Из одной лечебницы в другую, из Берлина в Дрезден, из Дрездена в Карлсбад, из Карлсбада в Греффенберг. – «Я, как во сне, среди завертываний в мокрые простыни, сажаний в холодные ванны, обтираний, обливаний и беганий каких-то судорожных, дабы согреться. Я слышу одно только прикосновение к себе холодной воды и ничего другого, кажется, и не слышу и не знаю». Но и отсюда, из-под брызжущих кранов, из-под мокрых простынь опять отчаянный вопль: «Отправьте молебен!.. Молитесь, молитесь обо мне!.. Не переставайте обо мне молиться!».

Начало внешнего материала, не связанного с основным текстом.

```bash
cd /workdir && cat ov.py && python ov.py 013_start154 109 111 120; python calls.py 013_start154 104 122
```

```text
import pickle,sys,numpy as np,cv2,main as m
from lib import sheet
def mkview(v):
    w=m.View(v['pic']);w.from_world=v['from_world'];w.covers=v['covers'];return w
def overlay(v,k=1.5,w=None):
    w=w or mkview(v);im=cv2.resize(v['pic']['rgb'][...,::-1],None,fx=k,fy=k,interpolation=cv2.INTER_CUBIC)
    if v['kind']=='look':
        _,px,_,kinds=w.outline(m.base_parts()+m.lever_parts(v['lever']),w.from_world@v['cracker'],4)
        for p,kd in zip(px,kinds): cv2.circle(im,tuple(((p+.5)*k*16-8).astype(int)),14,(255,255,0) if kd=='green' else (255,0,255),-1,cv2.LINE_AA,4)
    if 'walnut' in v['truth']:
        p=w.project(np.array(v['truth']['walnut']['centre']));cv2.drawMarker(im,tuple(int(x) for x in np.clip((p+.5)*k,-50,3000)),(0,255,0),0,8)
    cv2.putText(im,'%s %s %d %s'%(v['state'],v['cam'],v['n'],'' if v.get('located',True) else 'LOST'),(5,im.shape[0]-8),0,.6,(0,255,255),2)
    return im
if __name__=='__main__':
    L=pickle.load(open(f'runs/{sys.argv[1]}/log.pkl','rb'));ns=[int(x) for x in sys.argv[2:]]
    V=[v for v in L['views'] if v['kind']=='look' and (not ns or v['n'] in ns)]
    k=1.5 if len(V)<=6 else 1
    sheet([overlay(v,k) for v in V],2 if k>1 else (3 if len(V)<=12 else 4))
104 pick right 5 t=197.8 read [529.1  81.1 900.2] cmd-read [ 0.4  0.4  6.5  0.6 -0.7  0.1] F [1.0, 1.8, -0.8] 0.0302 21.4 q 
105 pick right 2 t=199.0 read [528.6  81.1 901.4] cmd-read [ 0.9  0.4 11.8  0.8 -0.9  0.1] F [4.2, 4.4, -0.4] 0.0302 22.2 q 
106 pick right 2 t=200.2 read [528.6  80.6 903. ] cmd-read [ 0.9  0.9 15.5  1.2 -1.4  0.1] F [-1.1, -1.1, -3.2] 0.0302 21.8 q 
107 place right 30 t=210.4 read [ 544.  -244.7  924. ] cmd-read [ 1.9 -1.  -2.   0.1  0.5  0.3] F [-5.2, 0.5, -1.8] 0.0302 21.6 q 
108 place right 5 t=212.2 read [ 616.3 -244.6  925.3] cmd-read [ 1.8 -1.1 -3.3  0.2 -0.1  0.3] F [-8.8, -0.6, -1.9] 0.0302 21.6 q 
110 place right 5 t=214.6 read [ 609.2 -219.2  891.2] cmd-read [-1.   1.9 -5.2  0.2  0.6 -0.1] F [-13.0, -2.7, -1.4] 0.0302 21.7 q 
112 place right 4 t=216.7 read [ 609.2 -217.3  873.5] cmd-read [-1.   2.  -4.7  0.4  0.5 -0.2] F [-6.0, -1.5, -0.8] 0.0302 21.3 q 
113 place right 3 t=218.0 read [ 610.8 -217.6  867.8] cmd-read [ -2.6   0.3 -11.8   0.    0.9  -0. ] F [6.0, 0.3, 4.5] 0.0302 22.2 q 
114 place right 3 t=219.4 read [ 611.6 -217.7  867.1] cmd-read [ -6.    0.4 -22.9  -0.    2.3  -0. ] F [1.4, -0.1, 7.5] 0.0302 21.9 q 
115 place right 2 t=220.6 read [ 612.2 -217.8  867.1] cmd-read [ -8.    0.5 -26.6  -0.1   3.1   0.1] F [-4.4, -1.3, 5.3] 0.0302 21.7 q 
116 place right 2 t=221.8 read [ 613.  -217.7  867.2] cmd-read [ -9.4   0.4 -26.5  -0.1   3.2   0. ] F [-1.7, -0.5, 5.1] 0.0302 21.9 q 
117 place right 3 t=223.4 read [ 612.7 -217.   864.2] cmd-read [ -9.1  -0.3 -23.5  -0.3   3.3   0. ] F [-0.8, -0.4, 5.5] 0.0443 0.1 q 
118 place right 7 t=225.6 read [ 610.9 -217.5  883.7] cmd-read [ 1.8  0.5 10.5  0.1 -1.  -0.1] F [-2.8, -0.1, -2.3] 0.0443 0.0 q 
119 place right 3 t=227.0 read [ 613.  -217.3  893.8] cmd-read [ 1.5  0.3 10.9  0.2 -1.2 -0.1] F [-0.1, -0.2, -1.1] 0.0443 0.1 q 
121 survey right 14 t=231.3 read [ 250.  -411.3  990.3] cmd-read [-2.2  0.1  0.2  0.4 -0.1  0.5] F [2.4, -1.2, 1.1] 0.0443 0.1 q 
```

И эта агония длится целые годы, десятки лет. Гоголь как будто и не жил вовсе, а всю жизнь умирал.
«И ни души не было около меня в продолжение самых трудных минут, тогда как всякая душа человеческая была бы подарком», – вспоминает он об одном из своих припадков. В самом деле, может быть, всего ужаснее в болезни Гоголя – это его совершенное одиночество. Не говоря уже о других, даже такой человек, как Пушкин, не понял бы нравственной причины его болезни. «Великий меланхолик», – определил он Гоголя и ничего больше не мог бы прибавить. Но откуда эта «меланхолия», ежели не только от положения желудка «вверх ногами» и от nervoso fascoloso.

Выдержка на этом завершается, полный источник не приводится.